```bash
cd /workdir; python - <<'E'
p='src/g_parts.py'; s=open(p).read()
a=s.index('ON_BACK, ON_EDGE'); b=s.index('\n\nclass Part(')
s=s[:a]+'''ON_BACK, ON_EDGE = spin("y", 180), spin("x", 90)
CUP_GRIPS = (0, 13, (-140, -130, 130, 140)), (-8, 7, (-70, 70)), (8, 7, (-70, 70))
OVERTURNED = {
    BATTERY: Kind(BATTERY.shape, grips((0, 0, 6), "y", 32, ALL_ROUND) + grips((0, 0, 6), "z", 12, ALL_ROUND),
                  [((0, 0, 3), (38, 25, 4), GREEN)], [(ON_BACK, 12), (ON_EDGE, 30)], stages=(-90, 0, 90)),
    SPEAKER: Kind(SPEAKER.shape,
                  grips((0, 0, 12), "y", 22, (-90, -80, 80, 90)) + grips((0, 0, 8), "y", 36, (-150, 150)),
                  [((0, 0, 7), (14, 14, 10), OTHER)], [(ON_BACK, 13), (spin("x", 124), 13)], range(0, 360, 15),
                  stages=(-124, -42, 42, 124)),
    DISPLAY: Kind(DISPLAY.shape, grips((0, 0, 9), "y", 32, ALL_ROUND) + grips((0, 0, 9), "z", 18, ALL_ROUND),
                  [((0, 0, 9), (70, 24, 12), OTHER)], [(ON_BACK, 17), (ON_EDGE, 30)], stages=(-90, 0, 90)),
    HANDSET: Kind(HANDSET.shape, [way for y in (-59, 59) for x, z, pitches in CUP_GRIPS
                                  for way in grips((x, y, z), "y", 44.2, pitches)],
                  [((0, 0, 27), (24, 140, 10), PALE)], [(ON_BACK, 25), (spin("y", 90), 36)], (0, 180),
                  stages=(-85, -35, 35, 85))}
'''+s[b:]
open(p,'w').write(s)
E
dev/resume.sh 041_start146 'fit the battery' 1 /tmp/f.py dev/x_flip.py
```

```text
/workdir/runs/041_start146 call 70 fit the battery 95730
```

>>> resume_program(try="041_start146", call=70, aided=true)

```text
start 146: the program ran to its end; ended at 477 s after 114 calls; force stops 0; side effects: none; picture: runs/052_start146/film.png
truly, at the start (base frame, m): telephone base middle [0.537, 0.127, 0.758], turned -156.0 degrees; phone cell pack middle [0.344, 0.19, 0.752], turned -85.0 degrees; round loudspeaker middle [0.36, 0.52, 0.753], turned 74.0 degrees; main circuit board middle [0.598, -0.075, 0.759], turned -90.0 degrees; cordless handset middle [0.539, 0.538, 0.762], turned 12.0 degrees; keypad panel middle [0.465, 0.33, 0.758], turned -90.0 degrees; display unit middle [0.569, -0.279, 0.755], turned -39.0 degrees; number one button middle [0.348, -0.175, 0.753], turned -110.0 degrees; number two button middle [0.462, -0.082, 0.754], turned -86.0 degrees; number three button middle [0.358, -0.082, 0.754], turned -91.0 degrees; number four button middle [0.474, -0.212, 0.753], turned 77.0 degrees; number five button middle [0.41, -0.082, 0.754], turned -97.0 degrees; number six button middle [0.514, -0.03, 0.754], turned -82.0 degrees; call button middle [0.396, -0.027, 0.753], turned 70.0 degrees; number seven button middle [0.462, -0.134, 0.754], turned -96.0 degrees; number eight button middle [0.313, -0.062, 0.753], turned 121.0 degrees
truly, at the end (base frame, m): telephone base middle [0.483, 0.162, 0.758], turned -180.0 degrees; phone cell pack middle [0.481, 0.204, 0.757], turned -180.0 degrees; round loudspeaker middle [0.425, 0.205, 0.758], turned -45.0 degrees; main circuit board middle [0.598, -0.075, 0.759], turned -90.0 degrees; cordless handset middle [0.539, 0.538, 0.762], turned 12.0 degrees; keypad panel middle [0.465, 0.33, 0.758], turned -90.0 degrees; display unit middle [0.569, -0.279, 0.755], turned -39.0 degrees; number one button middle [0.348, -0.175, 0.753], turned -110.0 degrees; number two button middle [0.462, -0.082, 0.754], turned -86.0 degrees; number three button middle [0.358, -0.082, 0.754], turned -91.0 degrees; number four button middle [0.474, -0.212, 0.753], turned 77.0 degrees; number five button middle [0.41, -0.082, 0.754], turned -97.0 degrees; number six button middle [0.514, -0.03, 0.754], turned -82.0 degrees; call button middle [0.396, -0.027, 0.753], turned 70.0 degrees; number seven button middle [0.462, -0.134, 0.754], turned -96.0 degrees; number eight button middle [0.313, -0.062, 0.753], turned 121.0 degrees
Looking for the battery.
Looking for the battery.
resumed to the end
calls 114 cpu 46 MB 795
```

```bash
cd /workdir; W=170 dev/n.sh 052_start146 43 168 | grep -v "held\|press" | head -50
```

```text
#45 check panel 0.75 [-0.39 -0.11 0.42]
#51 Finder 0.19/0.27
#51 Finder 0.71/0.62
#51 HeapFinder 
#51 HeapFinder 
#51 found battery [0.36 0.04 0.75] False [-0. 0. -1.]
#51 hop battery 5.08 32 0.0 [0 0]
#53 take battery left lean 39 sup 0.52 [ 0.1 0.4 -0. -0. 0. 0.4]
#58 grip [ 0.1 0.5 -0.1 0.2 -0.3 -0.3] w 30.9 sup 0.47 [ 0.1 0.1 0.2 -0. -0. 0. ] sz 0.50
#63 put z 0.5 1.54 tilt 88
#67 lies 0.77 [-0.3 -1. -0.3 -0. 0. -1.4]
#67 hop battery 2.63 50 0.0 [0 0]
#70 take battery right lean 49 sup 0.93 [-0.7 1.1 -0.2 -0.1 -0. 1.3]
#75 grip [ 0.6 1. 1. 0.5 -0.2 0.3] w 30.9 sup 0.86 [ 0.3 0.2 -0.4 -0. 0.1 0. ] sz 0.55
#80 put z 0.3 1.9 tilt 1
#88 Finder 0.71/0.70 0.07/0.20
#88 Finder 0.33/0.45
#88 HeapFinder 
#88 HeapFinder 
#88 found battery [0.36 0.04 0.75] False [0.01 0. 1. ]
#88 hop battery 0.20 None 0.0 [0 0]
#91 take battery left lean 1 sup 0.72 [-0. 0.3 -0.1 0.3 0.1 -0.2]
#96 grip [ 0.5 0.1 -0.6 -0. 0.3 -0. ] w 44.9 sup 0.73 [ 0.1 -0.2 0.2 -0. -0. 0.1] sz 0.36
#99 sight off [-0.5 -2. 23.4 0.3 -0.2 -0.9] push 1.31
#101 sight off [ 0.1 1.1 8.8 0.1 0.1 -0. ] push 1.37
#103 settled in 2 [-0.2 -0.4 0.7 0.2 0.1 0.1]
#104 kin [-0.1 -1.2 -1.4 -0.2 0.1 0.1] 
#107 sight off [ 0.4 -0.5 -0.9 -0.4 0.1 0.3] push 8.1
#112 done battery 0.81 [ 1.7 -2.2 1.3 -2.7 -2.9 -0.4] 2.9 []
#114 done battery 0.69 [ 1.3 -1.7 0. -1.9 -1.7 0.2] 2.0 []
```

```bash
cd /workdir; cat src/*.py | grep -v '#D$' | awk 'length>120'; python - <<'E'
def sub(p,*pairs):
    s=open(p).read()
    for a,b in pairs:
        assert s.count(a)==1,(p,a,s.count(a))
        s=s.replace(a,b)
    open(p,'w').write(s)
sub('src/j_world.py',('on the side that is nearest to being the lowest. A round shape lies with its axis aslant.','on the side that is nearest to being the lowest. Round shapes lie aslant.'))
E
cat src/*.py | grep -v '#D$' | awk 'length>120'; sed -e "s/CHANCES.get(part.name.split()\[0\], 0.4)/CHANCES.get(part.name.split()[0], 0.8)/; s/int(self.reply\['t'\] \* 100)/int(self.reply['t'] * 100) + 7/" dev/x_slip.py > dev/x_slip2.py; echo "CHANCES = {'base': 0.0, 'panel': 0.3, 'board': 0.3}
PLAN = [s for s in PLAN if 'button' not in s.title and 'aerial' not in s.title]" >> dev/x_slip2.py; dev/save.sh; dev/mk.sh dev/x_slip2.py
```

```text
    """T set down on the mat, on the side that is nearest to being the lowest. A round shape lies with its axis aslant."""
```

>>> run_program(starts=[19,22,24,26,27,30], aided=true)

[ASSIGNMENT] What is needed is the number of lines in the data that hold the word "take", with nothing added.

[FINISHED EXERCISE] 3